Staatspreis für Kulturpublizistik an Elisabeth von Samsonow

Die Künstlerin, Philosophin und Wissenschafterin Elisabeth von Samsonow (69) erhält den Staatspreis für Kulturpublizistik. Als “eine der bedeutendsten Stimmen der Gegenwart an der Schnittstelle von Kunst und Philosophie in Österreich”, würdigt sie Kulturminister Andreas Babler (SPÖ), der den Preis am 15. September überreicht. Seit 1996 lehrt sie an der Akademie der bildenden Künste Wien, zuletzt als Professorin für Philosophische und Historische Anthropologie der Kunst.
“Seit vielen Jahrzehnten öffnet sie durch ihre künstlerische und schreibende Praxis unerschrocken neue Räume für das Denken von und Experimentieren mit künstlerischen und philosophischen Standpunkten in der Gesellschaft und baut so wertvolle und haltbare Brücken zwischen den Disziplinen”, so Babler am Montag in einer Aussendung. “Elisabeth von Samsonow dehnt Kulturpublizistik auf verschiedene, multimediale Formen des Publizierens aus”, heißt es in der Jurybegründung. “Eine notwendige Selbstreflexion und Neuverfassung der Kultur in Gang zu bringen, ist zugleich auch Teil ihrer performativ-aktivistisch-künstlerischen Praxis, in der sie das Land mit der Stadt neu in Beziehung setzt. (…) Kulturelle Paradigmen werden gegen den Strich gebürstet und neu positioniert, ob bei Ikonen der österreichischen Kunstgeschichte wie Egon Schiele oder in ihrem feministischen Grundlagenwerk ‘Anti-Elektra’. Und sie betont immer die innovative Rolle der Performance für die Kunst in Österreich.”
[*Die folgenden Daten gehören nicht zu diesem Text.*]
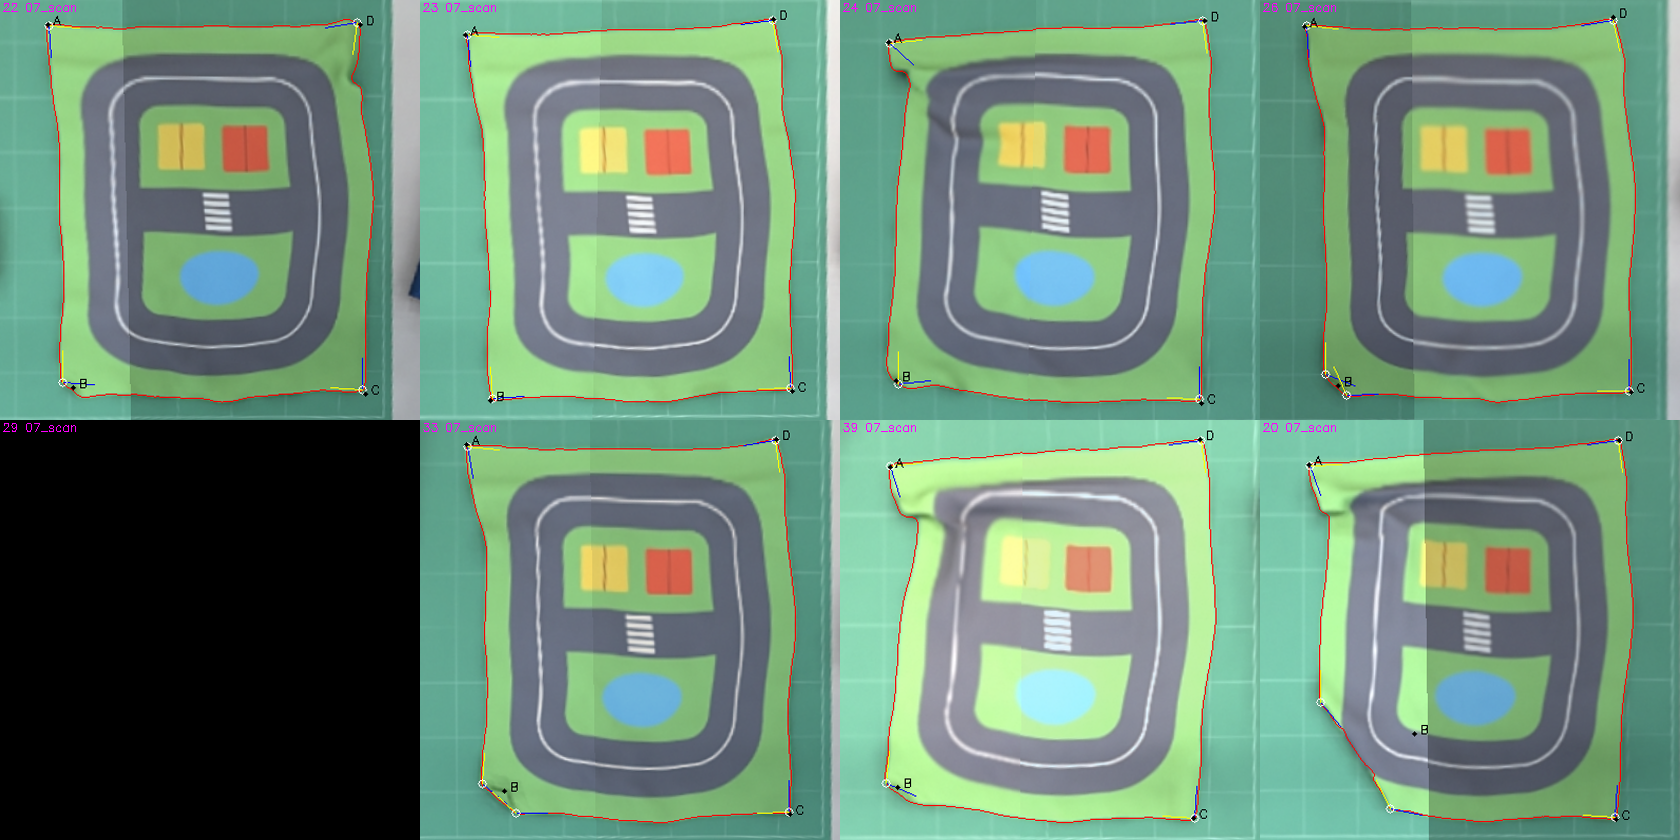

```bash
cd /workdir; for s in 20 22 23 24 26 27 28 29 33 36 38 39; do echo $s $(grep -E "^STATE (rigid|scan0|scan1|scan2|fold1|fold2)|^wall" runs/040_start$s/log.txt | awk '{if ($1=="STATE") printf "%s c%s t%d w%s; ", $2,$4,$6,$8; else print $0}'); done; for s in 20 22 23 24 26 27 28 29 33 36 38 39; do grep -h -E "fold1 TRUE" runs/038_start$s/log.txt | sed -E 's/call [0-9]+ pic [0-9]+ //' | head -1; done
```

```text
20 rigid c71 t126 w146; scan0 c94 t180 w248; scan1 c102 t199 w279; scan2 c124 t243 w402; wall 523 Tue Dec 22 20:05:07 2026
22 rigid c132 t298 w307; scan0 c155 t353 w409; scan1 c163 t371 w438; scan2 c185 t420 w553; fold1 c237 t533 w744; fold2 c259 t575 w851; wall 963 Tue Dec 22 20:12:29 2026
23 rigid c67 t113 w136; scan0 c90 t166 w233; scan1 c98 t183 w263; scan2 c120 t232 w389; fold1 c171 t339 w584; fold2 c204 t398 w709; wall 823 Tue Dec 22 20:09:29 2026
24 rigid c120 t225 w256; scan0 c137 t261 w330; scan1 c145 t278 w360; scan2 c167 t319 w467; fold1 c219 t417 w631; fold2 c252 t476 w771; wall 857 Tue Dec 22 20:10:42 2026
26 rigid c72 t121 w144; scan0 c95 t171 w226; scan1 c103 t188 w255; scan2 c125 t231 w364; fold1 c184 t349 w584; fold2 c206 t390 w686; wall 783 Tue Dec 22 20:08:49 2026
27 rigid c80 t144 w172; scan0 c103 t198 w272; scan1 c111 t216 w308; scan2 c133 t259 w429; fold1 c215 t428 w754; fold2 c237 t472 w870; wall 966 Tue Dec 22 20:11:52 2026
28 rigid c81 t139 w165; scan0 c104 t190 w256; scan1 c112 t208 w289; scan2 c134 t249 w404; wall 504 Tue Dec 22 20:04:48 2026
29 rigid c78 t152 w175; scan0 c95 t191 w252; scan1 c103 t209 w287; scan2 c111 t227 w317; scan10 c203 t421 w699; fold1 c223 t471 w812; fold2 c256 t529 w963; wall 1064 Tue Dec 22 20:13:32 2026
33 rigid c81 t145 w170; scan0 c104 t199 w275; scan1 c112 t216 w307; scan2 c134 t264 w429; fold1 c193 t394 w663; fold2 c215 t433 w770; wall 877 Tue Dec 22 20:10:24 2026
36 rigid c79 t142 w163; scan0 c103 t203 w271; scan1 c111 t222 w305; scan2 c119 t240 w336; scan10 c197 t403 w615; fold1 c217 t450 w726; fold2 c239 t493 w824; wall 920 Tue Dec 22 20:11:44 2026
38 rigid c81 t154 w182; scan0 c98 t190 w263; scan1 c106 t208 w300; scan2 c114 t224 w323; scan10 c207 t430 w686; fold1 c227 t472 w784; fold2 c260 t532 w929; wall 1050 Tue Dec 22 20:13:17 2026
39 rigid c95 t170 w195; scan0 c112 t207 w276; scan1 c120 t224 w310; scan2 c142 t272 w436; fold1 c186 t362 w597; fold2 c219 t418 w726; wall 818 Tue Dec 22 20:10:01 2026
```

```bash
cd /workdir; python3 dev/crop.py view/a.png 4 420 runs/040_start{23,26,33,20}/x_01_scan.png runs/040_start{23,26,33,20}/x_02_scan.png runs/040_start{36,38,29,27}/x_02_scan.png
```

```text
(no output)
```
Publikationen, Ausstellungen, Installationen und Performances
Elisabeth von Samsonow, geboren 1956 in Neubeuern (Oberbayern), studierte Philosophie, katholische Theologie und Germanistik in München und promovierte 1985 über Johannes Kepler. Ihr vielfältiges Werk umfasst zahlreiche Publikationen sowie Ausstellungen, Installationen und Performances.
Der Österreichische Staatspreis für Kulturpublizistik wird im Zwei-Jahres-Rhythmus abwechselnd mit dem Österreichischen Staatspreis für Literaturkritik an eine Persönlichkeit vergeben, “die sich durch hervorragende Beiträge auf dem Gebiet der Kulturpublizistik in Zeitungen und Zeitschriften, in audiovisuellen Medien oder in Einzelpublikationen besonders ausgezeichnet hat”. Zuletzt ging der Preis an Armin Thurnher, Isolde Charim, Thomas Macho und Martin Pollack.